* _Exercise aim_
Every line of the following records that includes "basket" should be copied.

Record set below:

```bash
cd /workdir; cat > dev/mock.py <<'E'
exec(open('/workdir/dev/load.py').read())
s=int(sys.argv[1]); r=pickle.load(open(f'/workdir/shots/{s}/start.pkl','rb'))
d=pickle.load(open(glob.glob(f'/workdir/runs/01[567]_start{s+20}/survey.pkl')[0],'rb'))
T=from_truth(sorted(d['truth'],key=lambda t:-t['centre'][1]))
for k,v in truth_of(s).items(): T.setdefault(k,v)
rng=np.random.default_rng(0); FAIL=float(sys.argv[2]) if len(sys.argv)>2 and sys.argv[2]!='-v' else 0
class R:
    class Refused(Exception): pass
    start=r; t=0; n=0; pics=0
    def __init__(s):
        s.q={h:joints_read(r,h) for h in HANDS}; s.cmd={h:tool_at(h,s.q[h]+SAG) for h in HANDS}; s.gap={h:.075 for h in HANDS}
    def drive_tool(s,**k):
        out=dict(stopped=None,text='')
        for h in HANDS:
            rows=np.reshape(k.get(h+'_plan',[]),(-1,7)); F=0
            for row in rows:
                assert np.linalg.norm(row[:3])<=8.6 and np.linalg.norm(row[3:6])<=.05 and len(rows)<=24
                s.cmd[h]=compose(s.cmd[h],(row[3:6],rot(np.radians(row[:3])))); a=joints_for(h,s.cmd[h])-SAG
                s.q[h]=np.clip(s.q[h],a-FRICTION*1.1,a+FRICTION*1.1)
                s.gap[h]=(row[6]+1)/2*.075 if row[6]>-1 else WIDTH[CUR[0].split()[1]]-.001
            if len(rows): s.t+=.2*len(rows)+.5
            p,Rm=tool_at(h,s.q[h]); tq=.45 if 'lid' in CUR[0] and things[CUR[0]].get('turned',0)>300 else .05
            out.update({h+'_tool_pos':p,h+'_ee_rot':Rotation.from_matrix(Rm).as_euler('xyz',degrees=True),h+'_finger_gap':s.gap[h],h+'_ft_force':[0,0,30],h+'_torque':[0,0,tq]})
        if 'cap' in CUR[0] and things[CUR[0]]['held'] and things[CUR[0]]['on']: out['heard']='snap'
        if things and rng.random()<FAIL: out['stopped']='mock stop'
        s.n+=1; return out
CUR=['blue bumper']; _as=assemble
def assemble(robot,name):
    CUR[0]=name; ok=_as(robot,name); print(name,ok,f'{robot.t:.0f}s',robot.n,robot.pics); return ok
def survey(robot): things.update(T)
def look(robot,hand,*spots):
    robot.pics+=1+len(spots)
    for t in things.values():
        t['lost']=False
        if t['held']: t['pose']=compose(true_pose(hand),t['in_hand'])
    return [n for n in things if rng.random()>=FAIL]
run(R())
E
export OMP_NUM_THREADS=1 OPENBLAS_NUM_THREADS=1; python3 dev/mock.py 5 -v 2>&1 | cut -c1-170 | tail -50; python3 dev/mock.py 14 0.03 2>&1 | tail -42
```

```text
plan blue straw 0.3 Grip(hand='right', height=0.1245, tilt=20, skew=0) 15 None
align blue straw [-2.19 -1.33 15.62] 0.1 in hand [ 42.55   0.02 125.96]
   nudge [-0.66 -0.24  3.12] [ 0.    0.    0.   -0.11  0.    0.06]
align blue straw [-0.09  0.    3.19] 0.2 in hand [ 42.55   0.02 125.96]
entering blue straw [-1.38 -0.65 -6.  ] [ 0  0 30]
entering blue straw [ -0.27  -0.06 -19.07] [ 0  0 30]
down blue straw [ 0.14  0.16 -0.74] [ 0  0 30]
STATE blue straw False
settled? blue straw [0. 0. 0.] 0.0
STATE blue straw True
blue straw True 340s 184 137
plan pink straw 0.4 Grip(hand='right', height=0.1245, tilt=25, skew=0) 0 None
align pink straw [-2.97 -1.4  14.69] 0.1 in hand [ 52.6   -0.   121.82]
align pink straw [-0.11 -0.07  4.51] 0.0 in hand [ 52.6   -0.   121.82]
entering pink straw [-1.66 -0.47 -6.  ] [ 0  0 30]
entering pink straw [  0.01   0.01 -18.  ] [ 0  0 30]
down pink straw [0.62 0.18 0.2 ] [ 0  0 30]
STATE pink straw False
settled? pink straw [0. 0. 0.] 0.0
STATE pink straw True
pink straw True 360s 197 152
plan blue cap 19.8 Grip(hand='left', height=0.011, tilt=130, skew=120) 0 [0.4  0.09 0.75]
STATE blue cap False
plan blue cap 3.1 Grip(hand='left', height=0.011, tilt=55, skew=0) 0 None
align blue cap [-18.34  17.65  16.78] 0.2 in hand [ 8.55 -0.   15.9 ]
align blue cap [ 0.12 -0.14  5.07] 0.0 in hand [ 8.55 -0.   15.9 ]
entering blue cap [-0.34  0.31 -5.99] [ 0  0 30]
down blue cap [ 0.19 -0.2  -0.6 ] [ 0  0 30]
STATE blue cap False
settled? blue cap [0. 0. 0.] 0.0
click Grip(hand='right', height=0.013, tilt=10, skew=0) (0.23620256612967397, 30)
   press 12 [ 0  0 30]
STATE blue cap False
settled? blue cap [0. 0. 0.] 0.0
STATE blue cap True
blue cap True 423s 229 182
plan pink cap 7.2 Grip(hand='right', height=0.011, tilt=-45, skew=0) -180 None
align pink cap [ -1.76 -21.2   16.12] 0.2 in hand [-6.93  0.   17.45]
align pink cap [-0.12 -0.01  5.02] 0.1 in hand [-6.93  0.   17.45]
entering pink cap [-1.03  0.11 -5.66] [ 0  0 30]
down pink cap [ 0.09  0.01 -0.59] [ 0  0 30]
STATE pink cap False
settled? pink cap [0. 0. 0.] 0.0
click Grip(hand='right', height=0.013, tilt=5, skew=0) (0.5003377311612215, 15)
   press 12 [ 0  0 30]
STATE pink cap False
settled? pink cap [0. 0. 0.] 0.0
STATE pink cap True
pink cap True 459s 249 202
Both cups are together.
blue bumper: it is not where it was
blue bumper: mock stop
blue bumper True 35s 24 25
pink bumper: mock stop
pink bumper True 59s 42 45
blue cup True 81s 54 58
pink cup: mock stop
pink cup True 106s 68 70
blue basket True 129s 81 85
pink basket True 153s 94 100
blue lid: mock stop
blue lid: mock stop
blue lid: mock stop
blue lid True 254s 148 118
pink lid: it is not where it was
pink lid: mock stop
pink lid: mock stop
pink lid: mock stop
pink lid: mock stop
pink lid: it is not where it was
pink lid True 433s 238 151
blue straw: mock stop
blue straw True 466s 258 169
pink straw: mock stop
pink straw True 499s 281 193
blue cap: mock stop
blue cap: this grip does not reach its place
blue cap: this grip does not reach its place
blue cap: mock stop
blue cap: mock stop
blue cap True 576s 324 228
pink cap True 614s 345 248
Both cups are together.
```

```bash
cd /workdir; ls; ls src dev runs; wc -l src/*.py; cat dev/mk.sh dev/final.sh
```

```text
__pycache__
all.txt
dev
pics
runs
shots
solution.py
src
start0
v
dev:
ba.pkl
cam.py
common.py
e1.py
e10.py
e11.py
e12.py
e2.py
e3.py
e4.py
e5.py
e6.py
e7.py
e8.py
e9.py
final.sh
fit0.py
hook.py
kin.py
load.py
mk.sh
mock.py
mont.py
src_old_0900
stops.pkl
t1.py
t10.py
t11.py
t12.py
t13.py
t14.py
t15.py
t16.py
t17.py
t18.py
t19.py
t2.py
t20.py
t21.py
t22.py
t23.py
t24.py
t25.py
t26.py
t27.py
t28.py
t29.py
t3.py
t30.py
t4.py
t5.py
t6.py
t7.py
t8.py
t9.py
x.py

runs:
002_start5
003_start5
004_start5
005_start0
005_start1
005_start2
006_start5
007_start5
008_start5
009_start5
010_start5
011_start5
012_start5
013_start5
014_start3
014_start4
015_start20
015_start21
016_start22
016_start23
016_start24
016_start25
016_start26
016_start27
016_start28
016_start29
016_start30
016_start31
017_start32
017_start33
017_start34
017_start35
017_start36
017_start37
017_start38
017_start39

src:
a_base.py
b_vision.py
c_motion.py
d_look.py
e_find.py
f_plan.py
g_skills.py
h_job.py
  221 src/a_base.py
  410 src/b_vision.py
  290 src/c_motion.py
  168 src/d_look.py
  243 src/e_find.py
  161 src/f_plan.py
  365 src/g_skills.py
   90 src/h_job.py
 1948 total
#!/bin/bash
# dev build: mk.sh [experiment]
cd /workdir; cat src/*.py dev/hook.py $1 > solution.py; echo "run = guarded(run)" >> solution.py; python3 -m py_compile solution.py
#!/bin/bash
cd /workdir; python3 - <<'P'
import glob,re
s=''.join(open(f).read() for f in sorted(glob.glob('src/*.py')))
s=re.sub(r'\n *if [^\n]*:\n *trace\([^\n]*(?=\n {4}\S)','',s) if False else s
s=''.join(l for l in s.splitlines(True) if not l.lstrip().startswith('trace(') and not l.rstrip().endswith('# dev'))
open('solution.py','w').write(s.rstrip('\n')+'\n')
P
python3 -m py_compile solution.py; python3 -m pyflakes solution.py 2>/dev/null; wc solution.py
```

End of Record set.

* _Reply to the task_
blue basket True 129s 81 85
pink basket True 153s 94 100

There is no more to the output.